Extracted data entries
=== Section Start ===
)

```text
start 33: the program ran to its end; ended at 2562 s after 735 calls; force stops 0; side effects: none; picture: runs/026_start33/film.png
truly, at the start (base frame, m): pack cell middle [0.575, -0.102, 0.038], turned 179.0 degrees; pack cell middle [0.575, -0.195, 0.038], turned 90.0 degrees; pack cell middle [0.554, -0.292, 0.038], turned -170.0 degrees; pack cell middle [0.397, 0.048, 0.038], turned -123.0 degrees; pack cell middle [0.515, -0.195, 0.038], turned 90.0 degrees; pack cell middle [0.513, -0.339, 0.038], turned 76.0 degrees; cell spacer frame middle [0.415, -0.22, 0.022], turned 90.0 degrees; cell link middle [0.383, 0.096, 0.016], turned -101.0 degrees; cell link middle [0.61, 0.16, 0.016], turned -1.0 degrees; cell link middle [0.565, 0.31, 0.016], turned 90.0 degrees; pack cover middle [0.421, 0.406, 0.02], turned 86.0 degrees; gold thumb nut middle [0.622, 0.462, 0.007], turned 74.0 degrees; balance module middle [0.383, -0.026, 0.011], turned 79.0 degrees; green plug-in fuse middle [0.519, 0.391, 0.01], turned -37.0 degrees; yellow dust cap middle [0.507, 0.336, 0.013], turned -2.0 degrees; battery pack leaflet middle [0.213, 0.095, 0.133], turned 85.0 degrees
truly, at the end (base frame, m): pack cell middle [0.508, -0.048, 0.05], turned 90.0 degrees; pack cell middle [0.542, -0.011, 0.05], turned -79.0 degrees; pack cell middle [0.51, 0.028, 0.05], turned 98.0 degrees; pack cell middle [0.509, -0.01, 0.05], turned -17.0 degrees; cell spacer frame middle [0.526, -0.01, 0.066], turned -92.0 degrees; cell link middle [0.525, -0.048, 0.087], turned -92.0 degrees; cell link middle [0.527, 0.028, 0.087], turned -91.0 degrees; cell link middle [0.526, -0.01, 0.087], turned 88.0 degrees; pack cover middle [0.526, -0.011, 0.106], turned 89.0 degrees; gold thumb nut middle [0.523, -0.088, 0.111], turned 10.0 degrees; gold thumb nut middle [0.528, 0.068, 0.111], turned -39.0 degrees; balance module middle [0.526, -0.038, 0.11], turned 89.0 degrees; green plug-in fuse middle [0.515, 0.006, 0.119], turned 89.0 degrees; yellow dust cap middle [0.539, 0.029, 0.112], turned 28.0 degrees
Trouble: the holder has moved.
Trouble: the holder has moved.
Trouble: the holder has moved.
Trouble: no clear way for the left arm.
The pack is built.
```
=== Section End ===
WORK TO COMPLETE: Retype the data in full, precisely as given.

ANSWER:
)

```text
start 33: the program ran to its end; ended at 2562 s after 735 calls; force stops 0; side effects: none; picture: runs/026_start33/film.png
truly, at the start (base frame, m): pack cell middle [0.575, -0.102, 0.038], turned 179.0 degrees; pack cell middle [0.575, -0.195, 0.038], turned 90.0 degrees; pack cell middle [0.554, -0.292, 0.038], turned -170.0 degrees; pack cell middle [0.397, 0.048, 0.038], turned -123.0 degrees; pack cell middle [0.515, -0.195, 0.038], turned 90.0 degrees; pack cell middle [0.513, -0.339, 0.038], turned 76.0 degrees; cell spacer frame middle [0.415, -0.22, 0.022], turned 90.0 degrees; cell link middle [0.383, 0.096, 0.016], turned -101.0 degrees; cell link middle [0.61, 0.16, 0.016], turned -1.0 degrees; cell link middle [0.565, 0.31, 0.016], turned 90.0 degrees; pack cover middle [0.421, 0.406, 0.02], turned 86.0 degrees; gold thumb nut middle [0.622, 0.462, 0.007], turned 74.0 degrees; balance module middle [0.383, -0.026, 0.011], turned 79.0 degrees; green plug-in fuse middle [0.519, 0.391, 0.01], turned -37.0 degrees; yellow dust cap middle [0.507, 0.336, 0.013], turned -2.0 degrees; battery pack leaflet middle [0.213, 0.095, 0.133], turned 85.0 degrees
truly, at the end (base frame, m): pack cell middle [0.508, -0.048, 0.05], turned 90.0 degrees; pack cell middle [0.542, -0.011, 0.05], turned -79.0 degrees; pack cell middle [0.51, 0.028, 0.05], turned 98.0 degrees; pack cell middle [0.509, -0.01, 0.05], turned -17.0 degrees; cell spacer frame middle [0.526, -0.01, 0.066], turned -92.0 degrees; cell link middle [0.525, -0.048, 0.087], turned -92.0 degrees; cell link middle [0.527, 0.028, 0.087], turned -91.0 degrees; cell link middle [0.526, -0.01, 0.087], turned 88.0 degrees; pack cover middle [0.526, -0.011, 0.106], turned 89.0 degrees; gold thumb nut middle [0.523, -0.088, 0.111], turned 10.0 degrees; gold thumb nut middle [0.528, 0.068, 0.111], turned -39.0 degrees; balance module middle [0.526, -0.038, 0.11], turned 89.0 degrees; green plug-in fuse middle [0.515, 0.006, 0.119], turned 89.0 degrees; yellow dust cap middle [0.539, 0.029, 0.112], turned 28.0 degrees
Trouble: the holder has moved.
Trouble: the holder has moved.
Trouble: the holder has moved.
Trouble: no clear way for the left arm.
The pack is built.
```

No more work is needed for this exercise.